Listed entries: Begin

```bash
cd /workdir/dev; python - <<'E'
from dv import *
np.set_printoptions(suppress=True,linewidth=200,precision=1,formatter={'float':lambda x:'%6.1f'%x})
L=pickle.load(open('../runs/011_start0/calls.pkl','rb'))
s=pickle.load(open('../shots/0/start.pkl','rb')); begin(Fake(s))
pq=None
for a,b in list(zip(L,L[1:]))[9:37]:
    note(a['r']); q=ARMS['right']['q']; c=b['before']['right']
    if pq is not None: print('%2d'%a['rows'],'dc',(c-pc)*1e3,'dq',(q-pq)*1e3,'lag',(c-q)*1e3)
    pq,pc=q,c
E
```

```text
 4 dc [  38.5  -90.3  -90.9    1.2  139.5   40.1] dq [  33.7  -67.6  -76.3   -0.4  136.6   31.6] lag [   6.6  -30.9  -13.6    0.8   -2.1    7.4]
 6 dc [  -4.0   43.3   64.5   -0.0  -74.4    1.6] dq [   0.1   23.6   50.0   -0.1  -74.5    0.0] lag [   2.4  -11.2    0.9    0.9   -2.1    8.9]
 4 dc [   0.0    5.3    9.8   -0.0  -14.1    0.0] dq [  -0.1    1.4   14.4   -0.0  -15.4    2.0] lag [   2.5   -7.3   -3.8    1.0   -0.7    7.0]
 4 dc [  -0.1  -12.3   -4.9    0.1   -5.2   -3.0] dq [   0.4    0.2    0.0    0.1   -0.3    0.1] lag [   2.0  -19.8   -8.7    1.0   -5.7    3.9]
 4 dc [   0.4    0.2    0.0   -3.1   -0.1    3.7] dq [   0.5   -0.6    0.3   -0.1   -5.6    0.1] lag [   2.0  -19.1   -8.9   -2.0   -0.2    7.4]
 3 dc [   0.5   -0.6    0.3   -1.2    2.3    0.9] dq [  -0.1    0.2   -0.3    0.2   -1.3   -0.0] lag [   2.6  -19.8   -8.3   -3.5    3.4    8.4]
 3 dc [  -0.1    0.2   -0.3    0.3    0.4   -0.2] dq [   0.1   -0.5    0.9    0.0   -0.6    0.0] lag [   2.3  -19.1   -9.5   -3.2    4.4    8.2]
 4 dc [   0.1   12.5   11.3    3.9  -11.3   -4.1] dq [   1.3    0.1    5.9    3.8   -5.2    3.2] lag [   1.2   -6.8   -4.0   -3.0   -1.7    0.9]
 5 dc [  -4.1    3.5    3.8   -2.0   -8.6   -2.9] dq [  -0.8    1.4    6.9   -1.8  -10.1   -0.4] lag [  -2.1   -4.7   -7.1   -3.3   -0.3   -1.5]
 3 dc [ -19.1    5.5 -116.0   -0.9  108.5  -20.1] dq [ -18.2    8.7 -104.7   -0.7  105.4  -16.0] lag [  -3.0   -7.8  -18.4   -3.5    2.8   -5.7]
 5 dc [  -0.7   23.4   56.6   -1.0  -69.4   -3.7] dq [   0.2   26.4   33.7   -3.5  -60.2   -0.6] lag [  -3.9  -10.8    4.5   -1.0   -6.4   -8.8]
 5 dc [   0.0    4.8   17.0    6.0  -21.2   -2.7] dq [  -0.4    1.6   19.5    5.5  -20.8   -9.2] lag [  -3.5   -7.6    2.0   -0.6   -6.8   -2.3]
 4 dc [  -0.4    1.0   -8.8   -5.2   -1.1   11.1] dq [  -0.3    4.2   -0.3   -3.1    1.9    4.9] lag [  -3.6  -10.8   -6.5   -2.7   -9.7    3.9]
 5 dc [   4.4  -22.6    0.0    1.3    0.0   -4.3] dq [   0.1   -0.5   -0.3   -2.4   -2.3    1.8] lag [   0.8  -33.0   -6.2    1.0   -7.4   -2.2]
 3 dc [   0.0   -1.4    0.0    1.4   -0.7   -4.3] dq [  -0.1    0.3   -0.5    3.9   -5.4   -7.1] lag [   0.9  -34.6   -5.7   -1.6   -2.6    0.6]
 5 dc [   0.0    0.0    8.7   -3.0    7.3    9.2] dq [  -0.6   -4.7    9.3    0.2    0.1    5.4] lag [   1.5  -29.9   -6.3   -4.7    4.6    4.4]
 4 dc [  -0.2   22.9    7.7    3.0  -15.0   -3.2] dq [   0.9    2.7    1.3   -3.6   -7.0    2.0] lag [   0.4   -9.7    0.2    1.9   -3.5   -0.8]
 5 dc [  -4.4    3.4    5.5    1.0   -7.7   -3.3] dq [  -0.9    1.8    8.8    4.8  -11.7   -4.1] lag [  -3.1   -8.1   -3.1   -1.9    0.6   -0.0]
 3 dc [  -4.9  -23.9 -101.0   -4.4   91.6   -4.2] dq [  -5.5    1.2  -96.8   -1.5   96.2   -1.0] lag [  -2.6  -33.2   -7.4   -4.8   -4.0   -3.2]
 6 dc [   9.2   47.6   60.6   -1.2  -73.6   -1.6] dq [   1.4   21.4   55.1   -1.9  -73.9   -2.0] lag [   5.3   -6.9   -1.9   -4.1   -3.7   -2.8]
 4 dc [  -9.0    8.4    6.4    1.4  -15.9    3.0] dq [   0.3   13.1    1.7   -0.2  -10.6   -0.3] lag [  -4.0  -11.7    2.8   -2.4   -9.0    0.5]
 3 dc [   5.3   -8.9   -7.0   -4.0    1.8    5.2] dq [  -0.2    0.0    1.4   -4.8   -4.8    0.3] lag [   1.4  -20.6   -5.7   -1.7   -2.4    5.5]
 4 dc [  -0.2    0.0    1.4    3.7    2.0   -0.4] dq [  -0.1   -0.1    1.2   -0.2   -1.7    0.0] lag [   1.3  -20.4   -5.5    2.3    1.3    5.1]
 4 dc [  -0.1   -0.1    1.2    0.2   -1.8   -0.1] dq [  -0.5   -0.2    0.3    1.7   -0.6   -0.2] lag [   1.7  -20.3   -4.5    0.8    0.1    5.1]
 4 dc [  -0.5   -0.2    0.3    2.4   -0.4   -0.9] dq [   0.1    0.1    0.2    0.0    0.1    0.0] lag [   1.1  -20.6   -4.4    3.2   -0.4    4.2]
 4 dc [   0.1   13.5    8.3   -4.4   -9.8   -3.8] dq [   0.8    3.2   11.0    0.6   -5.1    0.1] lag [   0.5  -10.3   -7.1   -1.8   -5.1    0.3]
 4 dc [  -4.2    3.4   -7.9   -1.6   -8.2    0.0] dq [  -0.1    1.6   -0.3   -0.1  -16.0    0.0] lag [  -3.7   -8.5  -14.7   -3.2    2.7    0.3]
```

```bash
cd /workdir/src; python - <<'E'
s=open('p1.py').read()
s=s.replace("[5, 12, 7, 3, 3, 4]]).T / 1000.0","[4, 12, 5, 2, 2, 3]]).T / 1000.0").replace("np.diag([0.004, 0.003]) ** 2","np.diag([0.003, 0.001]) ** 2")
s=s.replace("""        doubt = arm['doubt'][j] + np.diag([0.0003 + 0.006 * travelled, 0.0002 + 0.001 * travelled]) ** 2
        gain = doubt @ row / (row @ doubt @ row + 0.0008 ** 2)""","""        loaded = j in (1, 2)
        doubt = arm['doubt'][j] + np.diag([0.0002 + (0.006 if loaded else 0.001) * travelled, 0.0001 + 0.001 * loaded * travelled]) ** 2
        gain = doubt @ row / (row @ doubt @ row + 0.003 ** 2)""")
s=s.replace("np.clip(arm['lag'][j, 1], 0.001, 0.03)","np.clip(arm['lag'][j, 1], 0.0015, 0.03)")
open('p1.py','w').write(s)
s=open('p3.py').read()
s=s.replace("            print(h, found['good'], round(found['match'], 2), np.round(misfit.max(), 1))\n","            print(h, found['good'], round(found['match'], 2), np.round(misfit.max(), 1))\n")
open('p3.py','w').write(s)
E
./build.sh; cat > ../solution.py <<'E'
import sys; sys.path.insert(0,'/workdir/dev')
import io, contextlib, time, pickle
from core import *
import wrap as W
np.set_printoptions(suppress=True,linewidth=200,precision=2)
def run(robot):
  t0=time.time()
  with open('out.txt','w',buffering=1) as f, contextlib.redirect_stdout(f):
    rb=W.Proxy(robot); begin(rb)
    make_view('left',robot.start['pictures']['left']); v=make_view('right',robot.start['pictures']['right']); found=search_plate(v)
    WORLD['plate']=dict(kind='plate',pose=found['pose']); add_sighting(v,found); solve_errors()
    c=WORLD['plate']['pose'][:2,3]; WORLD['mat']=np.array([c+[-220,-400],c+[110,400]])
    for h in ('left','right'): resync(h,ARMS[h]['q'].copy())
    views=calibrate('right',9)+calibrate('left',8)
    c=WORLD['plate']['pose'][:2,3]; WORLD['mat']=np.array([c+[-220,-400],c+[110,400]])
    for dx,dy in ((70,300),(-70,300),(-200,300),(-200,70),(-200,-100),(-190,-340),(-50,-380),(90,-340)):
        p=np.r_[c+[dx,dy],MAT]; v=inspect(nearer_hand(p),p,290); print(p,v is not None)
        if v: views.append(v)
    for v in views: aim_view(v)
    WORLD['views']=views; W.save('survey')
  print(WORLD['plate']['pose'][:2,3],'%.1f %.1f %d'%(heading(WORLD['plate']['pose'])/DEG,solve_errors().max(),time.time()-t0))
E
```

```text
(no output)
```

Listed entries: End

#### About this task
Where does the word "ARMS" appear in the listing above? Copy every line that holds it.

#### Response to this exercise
    note(a['r']); q=ARMS['right']['q']; c=b['before']['right']
    for h in ('left','right'): resync(h,ARMS[h]['q'].copy())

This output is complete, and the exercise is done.